Osteonecrosis of the jaw (ONJ) is a debilitating bone condition that affects the jaws and occurs as a result of reduced local blood supply to the bone. However, the literature involving ONJ -- especially as it relates to the consumption of bisphosphonates -- has been severely limited because most investigations cannot evaluate sufficient numbers of afflicted individuals to accurately determine the incidence of the disease and associated risk factors, according to the International and American Associations for Dental Research (IADR/AADR).
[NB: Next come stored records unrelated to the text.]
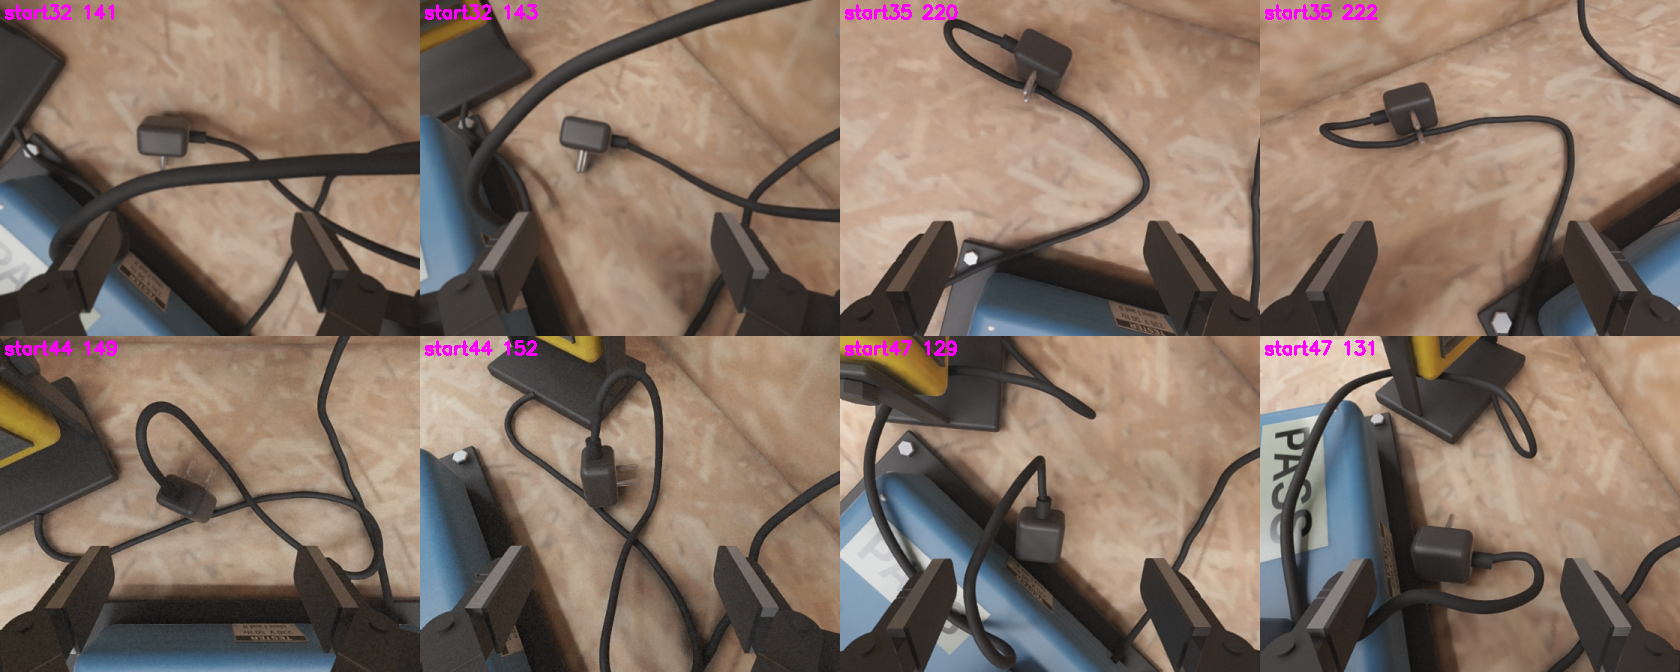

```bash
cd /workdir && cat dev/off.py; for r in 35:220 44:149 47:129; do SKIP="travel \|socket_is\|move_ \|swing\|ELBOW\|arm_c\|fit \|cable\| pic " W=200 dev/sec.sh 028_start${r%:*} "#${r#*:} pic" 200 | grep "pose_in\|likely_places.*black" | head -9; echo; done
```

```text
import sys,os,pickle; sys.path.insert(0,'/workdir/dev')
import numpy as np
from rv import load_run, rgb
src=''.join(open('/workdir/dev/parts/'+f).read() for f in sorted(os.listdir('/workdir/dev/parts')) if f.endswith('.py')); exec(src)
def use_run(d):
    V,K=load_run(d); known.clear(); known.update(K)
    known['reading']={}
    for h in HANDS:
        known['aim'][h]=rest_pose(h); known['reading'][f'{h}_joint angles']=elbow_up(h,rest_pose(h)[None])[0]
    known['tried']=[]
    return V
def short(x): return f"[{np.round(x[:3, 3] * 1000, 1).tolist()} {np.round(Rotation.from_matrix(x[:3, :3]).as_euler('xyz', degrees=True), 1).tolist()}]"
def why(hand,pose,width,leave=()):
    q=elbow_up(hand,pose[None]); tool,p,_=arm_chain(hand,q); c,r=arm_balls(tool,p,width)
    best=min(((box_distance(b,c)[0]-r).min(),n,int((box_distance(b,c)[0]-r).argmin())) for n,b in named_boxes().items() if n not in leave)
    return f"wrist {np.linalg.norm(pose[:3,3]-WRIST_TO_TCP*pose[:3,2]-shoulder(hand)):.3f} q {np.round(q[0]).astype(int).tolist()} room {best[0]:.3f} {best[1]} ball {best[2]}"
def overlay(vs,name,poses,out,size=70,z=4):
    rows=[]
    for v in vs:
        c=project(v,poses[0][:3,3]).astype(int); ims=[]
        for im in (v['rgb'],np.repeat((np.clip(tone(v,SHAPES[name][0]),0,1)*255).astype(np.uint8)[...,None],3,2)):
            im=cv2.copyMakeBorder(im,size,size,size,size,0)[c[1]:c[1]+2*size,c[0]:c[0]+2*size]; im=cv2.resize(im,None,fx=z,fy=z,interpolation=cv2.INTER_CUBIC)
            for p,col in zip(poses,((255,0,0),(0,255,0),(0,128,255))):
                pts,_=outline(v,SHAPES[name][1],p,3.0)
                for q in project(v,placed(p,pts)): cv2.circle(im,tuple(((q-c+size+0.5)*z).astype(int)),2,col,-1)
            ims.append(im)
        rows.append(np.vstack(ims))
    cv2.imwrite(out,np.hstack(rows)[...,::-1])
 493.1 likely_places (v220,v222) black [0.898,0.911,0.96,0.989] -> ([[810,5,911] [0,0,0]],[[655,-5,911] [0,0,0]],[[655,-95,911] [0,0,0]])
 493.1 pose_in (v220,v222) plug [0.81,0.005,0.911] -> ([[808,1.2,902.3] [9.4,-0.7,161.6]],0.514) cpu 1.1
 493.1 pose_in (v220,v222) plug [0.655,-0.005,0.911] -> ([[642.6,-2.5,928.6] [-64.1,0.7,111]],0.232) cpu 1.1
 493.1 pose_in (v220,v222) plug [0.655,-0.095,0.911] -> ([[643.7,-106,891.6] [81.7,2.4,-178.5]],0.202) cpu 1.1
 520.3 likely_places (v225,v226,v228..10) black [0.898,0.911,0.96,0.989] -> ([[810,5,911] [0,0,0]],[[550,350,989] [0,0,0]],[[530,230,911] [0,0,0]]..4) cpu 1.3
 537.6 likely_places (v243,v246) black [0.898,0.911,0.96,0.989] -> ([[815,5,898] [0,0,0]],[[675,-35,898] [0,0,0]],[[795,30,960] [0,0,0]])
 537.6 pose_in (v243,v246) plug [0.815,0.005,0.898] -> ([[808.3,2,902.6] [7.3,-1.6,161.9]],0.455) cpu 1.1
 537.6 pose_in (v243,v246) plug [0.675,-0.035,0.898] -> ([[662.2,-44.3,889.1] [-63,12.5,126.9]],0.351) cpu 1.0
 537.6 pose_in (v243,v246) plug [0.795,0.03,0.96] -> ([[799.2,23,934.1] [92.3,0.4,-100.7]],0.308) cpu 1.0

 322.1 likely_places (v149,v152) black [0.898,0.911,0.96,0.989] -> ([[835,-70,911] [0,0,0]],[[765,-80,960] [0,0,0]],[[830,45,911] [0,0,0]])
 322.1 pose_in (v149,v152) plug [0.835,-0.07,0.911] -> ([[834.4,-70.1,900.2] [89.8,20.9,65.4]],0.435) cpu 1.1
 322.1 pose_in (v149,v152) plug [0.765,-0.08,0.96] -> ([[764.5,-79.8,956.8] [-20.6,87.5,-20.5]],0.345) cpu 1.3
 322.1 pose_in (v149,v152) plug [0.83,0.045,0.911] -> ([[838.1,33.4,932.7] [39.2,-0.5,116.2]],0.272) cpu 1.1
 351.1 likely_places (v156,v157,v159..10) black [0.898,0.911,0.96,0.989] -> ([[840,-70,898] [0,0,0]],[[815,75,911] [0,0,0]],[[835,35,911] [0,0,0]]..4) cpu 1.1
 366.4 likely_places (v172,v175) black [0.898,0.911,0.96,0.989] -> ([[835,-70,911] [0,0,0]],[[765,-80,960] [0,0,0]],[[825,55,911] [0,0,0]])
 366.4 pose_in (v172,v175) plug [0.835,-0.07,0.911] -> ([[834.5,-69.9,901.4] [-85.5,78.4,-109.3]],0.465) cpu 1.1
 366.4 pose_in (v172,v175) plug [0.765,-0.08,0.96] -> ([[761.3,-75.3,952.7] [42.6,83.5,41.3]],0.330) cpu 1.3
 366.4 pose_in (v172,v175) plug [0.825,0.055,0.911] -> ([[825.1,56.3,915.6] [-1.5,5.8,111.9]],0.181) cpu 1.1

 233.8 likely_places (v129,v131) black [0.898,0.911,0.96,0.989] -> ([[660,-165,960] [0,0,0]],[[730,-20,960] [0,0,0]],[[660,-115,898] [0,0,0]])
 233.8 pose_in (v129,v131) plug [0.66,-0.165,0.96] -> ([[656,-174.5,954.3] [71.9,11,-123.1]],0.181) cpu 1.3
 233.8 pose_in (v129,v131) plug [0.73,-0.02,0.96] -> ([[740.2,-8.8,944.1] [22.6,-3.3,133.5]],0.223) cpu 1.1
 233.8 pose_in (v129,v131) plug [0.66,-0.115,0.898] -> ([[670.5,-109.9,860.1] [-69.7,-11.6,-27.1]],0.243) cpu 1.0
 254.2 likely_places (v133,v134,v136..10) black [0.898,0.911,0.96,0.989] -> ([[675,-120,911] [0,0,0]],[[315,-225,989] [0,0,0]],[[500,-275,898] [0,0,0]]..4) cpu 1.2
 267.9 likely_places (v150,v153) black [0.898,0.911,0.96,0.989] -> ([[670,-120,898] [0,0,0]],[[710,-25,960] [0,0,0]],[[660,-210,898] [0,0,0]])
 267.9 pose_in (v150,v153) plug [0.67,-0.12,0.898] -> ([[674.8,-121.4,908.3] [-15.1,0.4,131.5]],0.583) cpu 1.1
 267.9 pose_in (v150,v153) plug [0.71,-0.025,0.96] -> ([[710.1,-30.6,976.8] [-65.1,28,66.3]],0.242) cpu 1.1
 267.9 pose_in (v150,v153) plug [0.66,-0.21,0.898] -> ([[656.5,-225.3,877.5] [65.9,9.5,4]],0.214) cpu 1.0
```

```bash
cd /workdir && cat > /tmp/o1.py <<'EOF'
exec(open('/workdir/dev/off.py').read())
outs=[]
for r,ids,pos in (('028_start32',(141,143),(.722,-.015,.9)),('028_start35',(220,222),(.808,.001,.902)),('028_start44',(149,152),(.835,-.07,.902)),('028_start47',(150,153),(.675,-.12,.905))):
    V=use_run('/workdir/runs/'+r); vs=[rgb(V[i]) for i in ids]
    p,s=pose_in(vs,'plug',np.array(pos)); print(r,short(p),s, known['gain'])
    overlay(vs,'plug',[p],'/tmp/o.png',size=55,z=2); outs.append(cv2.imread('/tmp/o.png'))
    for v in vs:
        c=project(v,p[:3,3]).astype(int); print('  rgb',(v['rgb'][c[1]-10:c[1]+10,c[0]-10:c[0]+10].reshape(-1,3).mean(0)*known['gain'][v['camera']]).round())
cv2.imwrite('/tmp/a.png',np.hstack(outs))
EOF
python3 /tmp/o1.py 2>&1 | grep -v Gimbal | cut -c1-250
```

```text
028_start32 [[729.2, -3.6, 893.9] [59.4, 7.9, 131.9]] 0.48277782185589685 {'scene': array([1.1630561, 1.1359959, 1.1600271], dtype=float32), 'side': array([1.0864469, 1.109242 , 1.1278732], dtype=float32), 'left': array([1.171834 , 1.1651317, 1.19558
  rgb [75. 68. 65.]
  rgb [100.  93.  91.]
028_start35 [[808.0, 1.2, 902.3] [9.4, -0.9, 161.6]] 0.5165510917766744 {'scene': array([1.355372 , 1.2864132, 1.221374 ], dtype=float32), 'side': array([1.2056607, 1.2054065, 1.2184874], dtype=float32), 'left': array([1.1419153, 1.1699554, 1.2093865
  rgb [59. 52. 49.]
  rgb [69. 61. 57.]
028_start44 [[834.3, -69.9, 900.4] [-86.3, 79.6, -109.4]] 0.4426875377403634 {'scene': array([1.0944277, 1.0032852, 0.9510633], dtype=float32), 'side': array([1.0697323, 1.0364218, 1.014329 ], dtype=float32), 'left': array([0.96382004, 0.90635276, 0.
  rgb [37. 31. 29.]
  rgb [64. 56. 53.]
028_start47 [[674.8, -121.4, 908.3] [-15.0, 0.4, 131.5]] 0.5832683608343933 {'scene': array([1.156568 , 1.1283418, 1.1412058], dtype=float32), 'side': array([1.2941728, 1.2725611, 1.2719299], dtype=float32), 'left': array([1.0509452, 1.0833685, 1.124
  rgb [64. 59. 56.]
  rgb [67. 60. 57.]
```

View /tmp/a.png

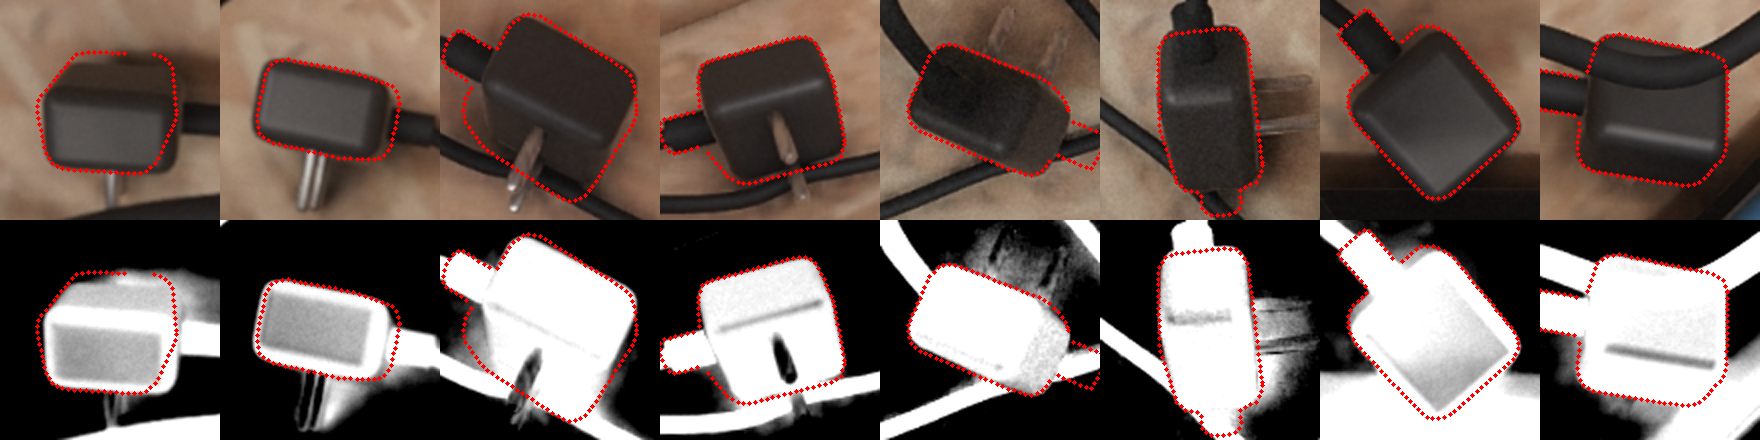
But two new studies published in the Journal of Dental Research (JDR, February 11, 2011) could lead to the development of better definitions for ONJ, the associations noted in a press release. These studies represent some of the largest published studies to date on ONJ patients.
In one, researchers from the University of Alabama School of Dentistry conducted a case-control study with three dental practice-based research networks to determine the risk associated with bisphosphonates and identify other ONJ risk factors, including dental diseases and procedures. They enrolled 191 ONJ cases and 573 controls from 119 dental practices and found that bisphosphonate use was "strongly associated" with ONJ with an odds ratio of 299.5 for intravenous use and 12.2 for oral use.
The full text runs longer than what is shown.